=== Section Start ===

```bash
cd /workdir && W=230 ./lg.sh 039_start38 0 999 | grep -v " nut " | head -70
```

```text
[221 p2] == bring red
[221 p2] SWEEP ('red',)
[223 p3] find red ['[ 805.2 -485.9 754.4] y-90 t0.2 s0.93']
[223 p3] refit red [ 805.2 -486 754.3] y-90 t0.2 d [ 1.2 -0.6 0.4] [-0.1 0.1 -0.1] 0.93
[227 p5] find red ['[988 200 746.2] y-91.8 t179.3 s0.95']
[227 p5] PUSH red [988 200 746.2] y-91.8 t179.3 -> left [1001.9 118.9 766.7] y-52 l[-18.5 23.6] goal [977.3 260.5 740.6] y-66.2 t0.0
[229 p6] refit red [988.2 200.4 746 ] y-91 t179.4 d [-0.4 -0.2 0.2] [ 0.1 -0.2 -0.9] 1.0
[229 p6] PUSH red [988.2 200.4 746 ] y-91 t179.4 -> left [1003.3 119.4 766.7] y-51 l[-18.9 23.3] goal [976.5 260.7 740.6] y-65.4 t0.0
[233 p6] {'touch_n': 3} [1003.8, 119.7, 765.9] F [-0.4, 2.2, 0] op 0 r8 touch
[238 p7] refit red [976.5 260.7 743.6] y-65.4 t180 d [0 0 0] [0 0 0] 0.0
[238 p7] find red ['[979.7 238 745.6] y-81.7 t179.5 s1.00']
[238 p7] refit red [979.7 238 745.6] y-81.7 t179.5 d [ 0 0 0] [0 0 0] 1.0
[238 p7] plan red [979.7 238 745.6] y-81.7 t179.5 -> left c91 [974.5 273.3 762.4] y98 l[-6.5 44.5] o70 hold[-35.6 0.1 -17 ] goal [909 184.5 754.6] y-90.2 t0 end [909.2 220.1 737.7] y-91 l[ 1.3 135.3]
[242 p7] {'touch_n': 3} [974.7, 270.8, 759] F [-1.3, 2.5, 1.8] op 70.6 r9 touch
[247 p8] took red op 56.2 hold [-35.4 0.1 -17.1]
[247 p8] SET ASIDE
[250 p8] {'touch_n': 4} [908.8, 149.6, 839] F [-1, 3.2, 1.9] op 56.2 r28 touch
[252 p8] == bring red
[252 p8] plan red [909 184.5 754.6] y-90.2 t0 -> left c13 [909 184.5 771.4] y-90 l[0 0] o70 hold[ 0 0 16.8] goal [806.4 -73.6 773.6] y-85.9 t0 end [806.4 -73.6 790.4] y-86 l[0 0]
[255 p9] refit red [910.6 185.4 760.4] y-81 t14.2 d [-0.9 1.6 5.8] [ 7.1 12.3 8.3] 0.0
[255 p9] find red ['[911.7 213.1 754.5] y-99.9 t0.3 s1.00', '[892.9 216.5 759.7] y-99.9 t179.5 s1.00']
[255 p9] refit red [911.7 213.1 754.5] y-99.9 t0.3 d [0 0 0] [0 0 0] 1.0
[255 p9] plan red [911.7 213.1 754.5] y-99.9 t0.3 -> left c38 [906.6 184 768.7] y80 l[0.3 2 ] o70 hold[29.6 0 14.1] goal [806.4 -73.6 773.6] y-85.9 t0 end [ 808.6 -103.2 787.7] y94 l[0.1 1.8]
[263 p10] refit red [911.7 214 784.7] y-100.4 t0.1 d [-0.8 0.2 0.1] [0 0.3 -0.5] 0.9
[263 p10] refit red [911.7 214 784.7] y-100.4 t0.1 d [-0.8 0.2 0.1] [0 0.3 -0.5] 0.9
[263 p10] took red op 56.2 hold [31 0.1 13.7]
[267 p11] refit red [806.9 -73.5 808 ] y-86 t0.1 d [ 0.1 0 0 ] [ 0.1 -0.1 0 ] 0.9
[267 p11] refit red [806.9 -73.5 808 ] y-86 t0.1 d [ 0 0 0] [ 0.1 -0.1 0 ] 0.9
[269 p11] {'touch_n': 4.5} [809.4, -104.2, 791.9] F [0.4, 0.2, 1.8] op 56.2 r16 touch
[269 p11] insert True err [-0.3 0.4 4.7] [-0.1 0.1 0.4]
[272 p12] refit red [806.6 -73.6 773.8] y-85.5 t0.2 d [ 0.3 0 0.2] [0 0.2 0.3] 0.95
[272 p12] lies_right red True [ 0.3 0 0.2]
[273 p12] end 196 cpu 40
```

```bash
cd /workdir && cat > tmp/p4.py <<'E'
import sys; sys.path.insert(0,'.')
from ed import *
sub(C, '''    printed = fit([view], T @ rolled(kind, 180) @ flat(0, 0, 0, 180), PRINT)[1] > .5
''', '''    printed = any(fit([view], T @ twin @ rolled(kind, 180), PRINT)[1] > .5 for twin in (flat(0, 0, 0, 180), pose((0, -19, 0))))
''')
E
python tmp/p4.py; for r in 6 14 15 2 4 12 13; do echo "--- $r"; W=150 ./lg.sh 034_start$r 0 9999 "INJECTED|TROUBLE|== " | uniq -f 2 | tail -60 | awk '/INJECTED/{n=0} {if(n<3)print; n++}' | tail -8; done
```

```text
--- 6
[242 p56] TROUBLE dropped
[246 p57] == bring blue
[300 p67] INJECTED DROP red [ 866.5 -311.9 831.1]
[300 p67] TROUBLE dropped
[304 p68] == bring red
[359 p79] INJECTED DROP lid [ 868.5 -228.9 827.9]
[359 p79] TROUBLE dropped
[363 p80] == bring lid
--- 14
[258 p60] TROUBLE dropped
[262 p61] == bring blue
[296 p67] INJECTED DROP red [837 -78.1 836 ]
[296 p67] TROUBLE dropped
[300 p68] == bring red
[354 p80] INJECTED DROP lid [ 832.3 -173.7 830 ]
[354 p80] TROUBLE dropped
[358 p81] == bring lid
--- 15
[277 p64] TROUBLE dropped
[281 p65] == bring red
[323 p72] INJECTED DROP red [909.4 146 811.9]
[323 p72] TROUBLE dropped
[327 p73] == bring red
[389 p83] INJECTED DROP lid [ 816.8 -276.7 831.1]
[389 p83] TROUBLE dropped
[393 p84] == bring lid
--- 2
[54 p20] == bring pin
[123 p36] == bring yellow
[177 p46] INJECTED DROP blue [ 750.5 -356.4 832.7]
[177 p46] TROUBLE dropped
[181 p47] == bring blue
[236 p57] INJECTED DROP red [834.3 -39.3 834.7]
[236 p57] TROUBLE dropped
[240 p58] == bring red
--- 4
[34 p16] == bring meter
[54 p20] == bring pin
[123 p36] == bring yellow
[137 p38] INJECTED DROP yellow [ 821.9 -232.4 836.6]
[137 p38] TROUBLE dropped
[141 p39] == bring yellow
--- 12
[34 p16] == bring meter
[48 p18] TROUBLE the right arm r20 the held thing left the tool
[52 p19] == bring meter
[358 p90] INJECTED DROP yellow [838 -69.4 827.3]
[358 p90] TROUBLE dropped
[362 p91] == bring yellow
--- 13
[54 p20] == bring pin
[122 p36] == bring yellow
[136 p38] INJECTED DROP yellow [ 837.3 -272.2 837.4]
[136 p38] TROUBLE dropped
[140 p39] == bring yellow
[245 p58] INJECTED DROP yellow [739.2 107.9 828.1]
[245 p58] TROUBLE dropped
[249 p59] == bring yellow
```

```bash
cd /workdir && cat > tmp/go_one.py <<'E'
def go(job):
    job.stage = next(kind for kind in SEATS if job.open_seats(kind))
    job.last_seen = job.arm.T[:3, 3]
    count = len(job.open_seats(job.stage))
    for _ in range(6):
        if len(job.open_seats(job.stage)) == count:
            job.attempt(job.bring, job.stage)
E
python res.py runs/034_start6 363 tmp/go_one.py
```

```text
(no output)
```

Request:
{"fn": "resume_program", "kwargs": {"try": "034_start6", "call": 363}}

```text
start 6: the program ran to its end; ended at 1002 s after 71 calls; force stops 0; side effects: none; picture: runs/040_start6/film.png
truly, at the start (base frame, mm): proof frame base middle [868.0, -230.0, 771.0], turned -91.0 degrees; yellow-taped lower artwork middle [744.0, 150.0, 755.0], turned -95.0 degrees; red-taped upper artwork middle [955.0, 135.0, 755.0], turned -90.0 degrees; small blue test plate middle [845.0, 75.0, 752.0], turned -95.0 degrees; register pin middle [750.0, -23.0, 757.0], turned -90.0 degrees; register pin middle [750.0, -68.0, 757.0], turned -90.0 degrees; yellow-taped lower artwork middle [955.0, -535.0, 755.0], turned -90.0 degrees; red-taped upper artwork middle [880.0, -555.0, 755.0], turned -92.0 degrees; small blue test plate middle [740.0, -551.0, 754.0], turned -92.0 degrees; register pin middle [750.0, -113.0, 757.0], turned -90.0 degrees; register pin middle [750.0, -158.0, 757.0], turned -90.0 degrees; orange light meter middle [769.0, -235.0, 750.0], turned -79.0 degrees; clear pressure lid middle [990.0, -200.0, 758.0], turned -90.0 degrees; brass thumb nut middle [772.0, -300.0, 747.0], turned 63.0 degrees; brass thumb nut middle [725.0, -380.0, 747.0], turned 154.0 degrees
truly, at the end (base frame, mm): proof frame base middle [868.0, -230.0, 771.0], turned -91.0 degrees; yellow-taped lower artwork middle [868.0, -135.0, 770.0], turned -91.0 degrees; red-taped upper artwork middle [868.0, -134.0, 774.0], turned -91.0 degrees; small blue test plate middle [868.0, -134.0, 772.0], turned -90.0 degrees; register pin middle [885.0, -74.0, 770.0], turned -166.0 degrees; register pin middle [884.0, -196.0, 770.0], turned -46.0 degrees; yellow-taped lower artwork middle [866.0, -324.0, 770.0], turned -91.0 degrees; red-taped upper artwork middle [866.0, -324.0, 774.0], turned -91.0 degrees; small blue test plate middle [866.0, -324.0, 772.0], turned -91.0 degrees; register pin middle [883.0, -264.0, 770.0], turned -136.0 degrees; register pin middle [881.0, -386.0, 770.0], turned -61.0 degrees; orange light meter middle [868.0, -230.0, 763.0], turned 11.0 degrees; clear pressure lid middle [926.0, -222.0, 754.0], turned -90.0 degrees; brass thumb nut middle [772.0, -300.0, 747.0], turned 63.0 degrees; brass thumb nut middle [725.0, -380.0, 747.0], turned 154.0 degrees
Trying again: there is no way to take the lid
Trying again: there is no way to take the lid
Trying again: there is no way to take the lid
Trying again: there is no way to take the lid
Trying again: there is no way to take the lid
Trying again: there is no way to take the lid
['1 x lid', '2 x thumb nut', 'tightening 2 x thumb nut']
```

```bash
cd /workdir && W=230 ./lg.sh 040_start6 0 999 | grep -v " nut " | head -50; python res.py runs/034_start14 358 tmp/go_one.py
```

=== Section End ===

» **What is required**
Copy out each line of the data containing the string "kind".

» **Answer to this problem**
sub(C, '''    printed = fit([view], T @ rolled(kind, 180) @ flat(0, 0, 0, 180), PRINT)[1] > .5
''', '''    printed = any(fit([view], T @ twin @ rolled(kind, 180), PRINT)[1] > .5 for twin in (flat(0, 0, 0, 180), pose((0, -19, 0))))
    job.stage = next(kind for kind in SEATS if job.open_seats(kind))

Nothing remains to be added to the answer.